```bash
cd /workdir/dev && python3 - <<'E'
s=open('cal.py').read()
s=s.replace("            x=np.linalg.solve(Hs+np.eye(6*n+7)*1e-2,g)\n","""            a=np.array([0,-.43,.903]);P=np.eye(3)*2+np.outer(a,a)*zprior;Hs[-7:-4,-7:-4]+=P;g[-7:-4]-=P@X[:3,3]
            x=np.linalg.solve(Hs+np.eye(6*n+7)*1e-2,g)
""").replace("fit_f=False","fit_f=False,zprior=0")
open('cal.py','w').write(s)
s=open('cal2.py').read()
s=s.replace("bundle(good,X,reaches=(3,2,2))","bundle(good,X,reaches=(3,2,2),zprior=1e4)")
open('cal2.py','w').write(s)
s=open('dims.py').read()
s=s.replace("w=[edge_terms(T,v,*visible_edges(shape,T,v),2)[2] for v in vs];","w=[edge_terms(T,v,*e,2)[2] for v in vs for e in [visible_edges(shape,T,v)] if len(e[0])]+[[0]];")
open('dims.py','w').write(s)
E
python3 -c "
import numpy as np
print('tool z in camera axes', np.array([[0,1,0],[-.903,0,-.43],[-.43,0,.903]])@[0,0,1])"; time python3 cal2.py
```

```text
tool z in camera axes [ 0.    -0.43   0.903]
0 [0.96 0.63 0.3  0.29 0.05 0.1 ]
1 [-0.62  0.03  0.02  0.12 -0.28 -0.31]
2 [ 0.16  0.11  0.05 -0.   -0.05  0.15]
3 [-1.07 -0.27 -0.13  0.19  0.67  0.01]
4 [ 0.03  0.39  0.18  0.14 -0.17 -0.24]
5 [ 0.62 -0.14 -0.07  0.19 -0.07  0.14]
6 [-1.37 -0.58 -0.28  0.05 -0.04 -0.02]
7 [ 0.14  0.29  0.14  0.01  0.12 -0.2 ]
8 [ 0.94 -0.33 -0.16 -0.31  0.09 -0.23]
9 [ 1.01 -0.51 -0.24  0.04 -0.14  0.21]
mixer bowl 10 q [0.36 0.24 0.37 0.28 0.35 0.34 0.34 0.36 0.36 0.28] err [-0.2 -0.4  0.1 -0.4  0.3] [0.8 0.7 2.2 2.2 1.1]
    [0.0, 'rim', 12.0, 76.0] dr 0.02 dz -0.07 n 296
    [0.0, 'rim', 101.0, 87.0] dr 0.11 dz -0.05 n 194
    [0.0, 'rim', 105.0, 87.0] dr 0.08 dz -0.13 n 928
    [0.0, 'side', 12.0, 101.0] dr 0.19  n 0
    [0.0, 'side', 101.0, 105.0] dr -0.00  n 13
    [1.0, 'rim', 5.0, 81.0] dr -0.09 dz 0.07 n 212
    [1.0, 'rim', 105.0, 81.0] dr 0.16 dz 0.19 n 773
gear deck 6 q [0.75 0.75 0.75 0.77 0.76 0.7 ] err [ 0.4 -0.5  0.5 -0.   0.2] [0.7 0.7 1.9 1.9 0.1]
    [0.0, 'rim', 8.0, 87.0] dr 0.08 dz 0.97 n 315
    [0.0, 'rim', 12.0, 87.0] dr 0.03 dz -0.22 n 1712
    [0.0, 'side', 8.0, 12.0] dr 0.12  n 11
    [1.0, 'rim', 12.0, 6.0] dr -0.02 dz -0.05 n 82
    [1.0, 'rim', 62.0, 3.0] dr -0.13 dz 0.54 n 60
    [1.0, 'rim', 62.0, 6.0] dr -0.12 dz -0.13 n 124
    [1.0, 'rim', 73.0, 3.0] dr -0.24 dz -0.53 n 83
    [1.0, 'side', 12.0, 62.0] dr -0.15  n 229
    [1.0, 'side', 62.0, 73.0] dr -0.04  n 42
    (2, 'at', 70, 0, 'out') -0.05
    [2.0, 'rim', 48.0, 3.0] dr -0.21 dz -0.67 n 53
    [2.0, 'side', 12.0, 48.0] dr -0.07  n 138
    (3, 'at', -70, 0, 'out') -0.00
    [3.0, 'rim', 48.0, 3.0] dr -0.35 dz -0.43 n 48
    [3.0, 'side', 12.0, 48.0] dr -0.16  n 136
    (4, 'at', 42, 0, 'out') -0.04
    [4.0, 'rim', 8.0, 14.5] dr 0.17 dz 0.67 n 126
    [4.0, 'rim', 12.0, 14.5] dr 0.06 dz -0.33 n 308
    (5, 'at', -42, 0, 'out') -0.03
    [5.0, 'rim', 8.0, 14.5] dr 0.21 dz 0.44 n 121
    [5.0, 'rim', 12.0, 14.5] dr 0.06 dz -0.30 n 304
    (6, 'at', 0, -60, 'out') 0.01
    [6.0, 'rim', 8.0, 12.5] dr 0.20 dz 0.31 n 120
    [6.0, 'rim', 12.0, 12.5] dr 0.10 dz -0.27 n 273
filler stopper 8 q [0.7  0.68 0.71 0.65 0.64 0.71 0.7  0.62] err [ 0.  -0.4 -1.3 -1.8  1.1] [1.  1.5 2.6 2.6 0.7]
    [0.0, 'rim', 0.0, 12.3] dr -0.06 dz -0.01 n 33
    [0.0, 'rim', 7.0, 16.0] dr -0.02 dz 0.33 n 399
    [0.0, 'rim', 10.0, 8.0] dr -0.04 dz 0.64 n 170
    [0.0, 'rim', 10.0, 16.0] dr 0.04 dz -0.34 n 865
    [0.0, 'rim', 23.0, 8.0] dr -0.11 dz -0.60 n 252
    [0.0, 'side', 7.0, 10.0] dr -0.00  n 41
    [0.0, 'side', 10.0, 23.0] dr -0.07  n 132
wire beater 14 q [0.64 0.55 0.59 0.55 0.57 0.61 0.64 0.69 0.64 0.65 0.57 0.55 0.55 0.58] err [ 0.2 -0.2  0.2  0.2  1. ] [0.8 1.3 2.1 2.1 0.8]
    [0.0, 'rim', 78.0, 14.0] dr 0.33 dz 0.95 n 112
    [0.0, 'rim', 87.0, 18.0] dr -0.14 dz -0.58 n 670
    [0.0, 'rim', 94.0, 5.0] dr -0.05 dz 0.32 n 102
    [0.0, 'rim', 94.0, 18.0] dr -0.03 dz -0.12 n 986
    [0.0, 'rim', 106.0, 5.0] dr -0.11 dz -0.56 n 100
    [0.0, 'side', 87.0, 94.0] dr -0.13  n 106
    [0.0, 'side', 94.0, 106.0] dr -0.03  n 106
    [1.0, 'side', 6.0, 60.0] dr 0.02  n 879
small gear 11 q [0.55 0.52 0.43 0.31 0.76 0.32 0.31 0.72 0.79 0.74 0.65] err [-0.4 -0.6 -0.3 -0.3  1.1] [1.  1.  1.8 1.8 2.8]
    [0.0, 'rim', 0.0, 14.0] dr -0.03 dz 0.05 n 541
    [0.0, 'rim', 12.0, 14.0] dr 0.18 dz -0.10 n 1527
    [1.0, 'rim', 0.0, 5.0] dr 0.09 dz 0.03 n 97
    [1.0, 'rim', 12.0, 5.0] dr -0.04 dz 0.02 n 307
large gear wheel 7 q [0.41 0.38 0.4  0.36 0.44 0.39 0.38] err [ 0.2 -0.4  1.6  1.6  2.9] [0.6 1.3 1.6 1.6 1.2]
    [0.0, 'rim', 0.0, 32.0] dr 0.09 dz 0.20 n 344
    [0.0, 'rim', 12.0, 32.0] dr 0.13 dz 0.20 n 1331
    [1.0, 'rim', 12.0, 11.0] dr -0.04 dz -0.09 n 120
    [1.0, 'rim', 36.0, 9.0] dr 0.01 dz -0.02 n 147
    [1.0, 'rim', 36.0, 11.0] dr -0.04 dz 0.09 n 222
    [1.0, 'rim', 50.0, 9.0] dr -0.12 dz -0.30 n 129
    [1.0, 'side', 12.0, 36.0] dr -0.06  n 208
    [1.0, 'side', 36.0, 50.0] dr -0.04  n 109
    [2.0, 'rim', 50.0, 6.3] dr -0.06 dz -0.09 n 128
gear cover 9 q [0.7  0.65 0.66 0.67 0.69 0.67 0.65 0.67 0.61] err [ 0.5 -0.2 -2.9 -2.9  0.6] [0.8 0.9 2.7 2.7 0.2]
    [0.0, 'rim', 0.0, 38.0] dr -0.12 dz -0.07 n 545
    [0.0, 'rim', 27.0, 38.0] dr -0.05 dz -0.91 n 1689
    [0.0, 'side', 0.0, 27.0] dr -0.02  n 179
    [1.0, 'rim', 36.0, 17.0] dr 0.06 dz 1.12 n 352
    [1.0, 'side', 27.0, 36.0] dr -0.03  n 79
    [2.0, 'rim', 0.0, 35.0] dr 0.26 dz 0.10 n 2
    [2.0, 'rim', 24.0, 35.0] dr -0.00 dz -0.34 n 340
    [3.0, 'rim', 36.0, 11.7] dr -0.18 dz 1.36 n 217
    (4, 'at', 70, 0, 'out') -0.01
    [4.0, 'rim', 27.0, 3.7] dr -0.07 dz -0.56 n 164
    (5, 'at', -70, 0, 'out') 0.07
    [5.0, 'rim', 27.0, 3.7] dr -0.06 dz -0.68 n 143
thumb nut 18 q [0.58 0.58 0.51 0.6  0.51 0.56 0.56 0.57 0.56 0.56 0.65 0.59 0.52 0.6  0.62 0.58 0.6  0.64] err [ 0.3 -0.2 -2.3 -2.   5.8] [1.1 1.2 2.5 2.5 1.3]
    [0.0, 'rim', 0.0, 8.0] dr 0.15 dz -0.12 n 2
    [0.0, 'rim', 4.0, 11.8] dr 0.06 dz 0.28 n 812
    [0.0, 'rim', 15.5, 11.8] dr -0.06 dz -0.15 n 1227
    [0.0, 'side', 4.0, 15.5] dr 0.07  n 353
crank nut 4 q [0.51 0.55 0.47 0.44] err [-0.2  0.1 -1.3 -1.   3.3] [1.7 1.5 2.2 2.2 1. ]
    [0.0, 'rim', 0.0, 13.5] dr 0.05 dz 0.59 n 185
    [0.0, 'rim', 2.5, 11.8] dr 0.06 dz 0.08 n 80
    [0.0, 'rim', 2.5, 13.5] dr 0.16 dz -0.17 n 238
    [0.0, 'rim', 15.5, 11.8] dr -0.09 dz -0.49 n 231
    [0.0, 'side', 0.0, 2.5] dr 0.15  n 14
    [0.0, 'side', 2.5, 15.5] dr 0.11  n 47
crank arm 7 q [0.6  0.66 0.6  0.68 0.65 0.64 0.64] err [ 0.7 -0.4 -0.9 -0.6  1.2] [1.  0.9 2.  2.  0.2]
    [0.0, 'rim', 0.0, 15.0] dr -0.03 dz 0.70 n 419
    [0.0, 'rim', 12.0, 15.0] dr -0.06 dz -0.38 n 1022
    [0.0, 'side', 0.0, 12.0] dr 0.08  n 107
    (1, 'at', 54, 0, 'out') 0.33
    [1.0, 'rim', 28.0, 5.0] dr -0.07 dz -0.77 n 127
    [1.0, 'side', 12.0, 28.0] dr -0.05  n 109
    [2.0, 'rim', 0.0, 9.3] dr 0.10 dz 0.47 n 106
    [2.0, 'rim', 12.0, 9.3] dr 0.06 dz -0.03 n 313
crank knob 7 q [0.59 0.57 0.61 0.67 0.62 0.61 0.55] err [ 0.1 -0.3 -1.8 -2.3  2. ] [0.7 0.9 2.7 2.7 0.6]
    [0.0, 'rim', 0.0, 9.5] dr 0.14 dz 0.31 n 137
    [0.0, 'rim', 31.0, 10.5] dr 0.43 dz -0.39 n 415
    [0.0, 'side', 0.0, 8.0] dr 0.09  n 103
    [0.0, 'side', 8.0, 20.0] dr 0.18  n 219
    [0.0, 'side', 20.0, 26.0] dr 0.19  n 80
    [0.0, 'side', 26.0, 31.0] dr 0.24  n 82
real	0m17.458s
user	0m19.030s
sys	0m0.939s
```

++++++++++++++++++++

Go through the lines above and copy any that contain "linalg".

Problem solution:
s=s.replace("            x=np.linalg.solve(Hs+np.eye(6*n+7)*1e-2,g)\n","""            a=np.array([0,-.43,.903]);P=np.eye(3)*2+np.outer(a,a)*zprior;Hs[-7:-4,-7:-4]+=P;g[-7:-4]-=P@X[:3,3]
            x=np.linalg.solve(Hs+np.eye(6*n+7)*1e-2,g)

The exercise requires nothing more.